Monday, September 17, 2007

Diet – Nutrition Myths

There is quite a bit of information out there about what makes up a healthy diet – and quite a bit of misinformation as well! And, it’s tough – every time you put together a new diet plan, you either read something, or hear from a friend, that some aspect of your new diet is going to be bad for you. The problem is, sometimes the information you get is accurate, and other times – it’s a nutrition myth. So, here’s a few nutrition myths to help you separate “truth from fiction”.

Nutrition Myth #1 – That white potatoes are bad for you, and you should eat sweet potatoes instead. This myth probably came about because white potatoes are what are commonly used in really unhealthy processed versions of snack foods, such as potato chips or French fries. The reality is, they compliment each other.
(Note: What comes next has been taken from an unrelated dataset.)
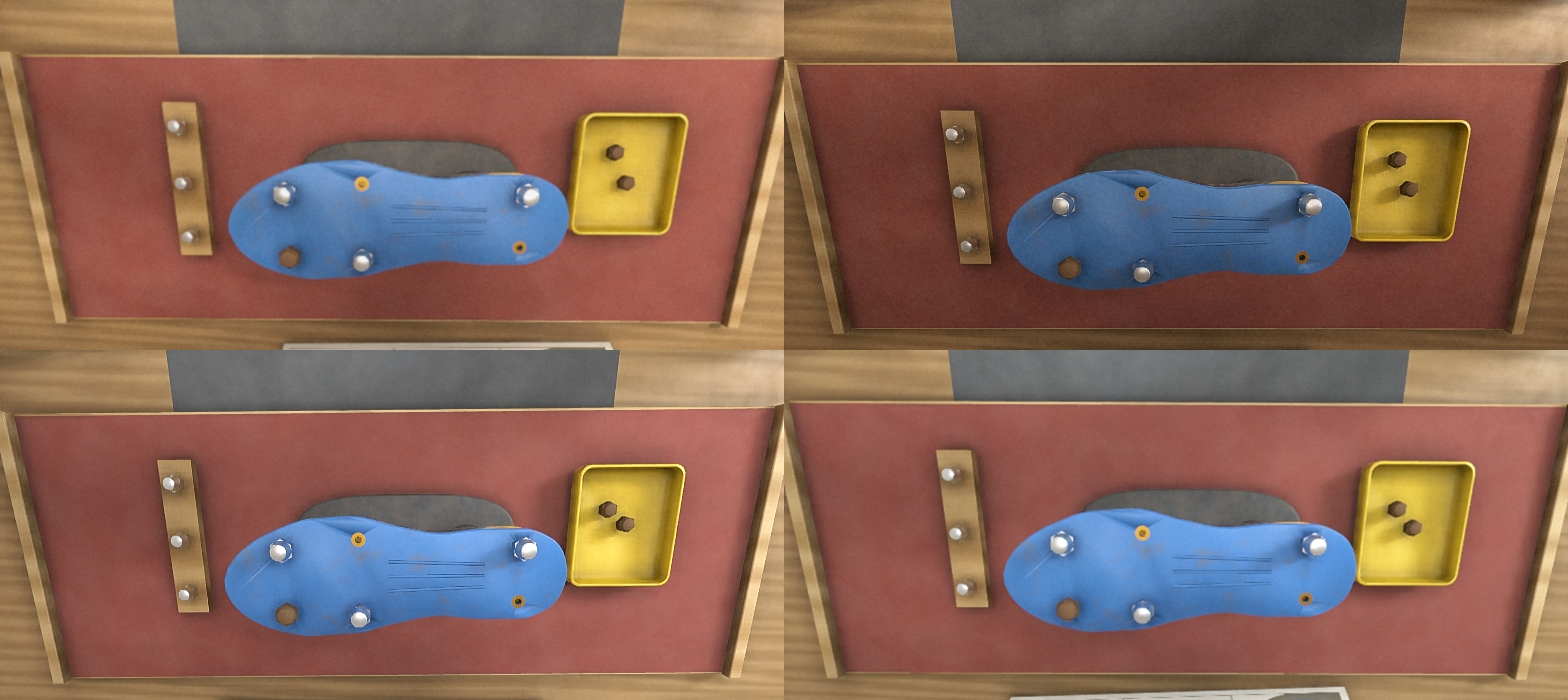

White potatoes have more essential minerals like iron, potassium and magnesium, and sweet potatoes have more fiber and Vitamin A. So, what’s important to remember is that both can be healthy for you to eat, just make sure the form you eat them in is healthy (i.e. – don’t deep fry them, or smother them in cheese, butter or sour cream!)

Nutrition Myth #2 – Salt Causes High Blood Pressure. Nope – not really. Large scale scientific studies have shown that there’s no reason healthy people need to cut back on salt. Keep in mind that if you already have high blood pressure, your sensitivity to salt may mean you do need to cut back on your sodium intake. But, if you’re worried, just eat more foods with potassium such as fruits, veggies, and beans. The issue is more that we need a balance between sodium and potassium, and we normally get about 1,600mg less that the 4,700mg of potassium we need daily.

Nutrition Myth #3 – High Protein Diets Damage Your Kidneys. The story behind this myth is that researchers found out back in the mid 80’s, that increased protein in your diet increases the amount of blood your kidneys filter. And from that came the assumption that this increases the stress on your kidneys. Yet, those same Dutch researchers also found that there were no adverse effects on the kidneys from the increase protein in ones diet. Keep in mind that the more of anything you ingest (whether it’s protein, carbohydrates or fat) – if you take in more than you burn, you’re body will convert it to fat stores. Your goal for daily protein intake should be around a gram of protein per pound of body weight per day.